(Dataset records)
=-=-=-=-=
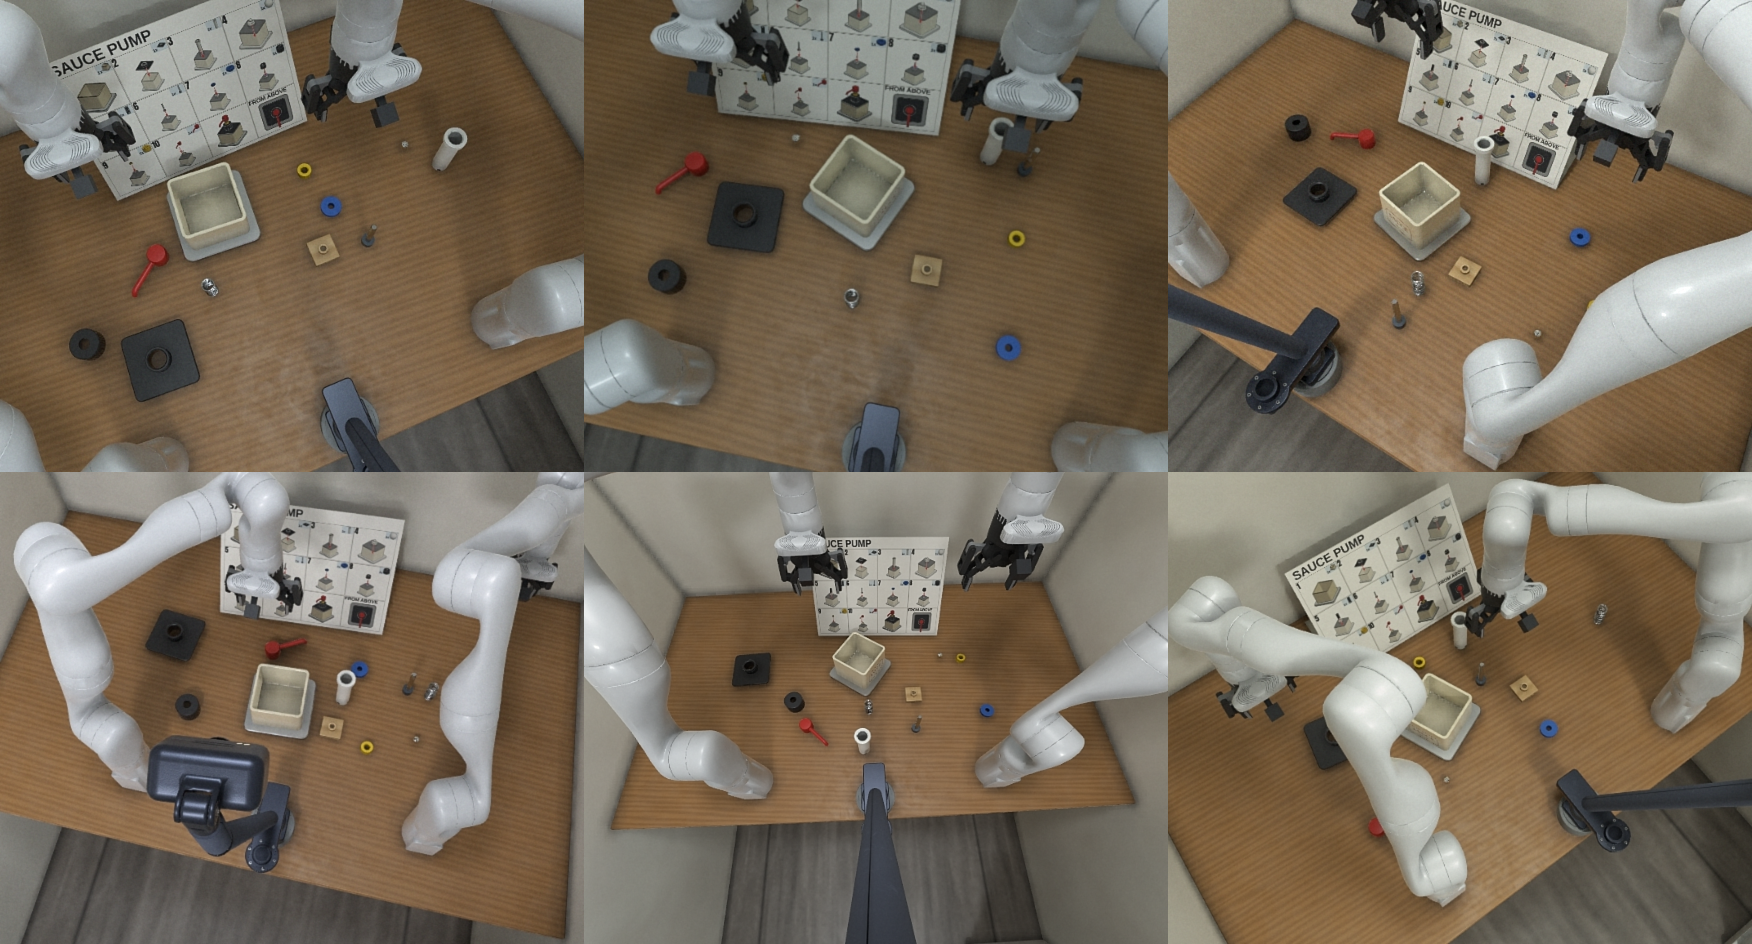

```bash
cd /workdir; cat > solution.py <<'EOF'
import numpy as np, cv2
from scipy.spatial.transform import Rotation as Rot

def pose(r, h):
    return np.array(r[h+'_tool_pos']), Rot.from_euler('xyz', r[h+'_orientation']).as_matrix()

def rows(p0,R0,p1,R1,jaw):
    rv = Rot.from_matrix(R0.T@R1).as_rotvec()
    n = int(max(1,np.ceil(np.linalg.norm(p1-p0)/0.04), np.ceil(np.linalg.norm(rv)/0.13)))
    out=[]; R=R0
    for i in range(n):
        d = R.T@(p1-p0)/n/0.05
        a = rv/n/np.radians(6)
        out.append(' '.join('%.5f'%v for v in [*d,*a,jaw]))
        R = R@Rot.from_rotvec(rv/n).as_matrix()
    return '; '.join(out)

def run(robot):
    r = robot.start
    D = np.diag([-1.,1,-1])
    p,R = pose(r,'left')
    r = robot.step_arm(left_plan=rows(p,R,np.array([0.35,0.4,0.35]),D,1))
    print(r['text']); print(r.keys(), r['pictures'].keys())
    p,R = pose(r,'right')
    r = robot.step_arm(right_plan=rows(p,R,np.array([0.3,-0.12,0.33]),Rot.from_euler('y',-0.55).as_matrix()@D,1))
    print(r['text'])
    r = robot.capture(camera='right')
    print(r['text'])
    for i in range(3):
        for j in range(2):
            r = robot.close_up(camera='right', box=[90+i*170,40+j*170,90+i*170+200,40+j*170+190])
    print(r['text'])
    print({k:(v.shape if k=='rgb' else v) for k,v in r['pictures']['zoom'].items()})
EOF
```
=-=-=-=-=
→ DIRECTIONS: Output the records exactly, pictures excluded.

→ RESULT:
```bash
cd /workdir; cat > solution.py <<'EOF'
import numpy as np, cv2
from scipy.spatial.transform import Rotation as Rot

def pose(r, h):
    return np.array(r[h+'_tool_pos']), Rot.from_euler('xyz', r[h+'_orientation']).as_matrix()

def rows(p0,R0,p1,R1,jaw):
    rv = Rot.from_matrix(R0.T@R1).as_rotvec()
    n = int(max(1,np.ceil(np.linalg.norm(p1-p0)/0.04), np.ceil(np.linalg.norm(rv)/0.13)))
    out=[]; R=R0
    for i in range(n):
        d = R.T@(p1-p0)/n/0.05
        a = rv/n/np.radians(6)
        out.append(' '.join('%.5f'%v for v in [*d,*a,jaw]))
        R = R@Rot.from_rotvec(rv/n).as_matrix()
    return '; '.join(out)

def run(robot):
    r = robot.start
    D = np.diag([-1.,1,-1])
    p,R = pose(r,'left')
    r = robot.step_arm(left_plan=rows(p,R,np.array([0.35,0.4,0.35]),D,1))
    print(r['text']); print(r.keys(), r['pictures'].keys())
    p,R = pose(r,'right')
    r = robot.step_arm(right_plan=rows(p,R,np.array([0.3,-0.12,0.33]),Rot.from_euler('y',-0.55).as_matrix()@D,1))
    print(r['text'])
    r = robot.capture(camera='right')
    print(r['text'])
    for i in range(3):
        for j in range(2):
            r = robot.close_up(camera='right', box=[90+i*170,40+j*170,90+i*170+200,40+j*170+190])
    print(r['text'])
    print({k:(v.shape if k=='rgb' else v) for k,v in r['pictures']['zoom'].items()})
EOF
```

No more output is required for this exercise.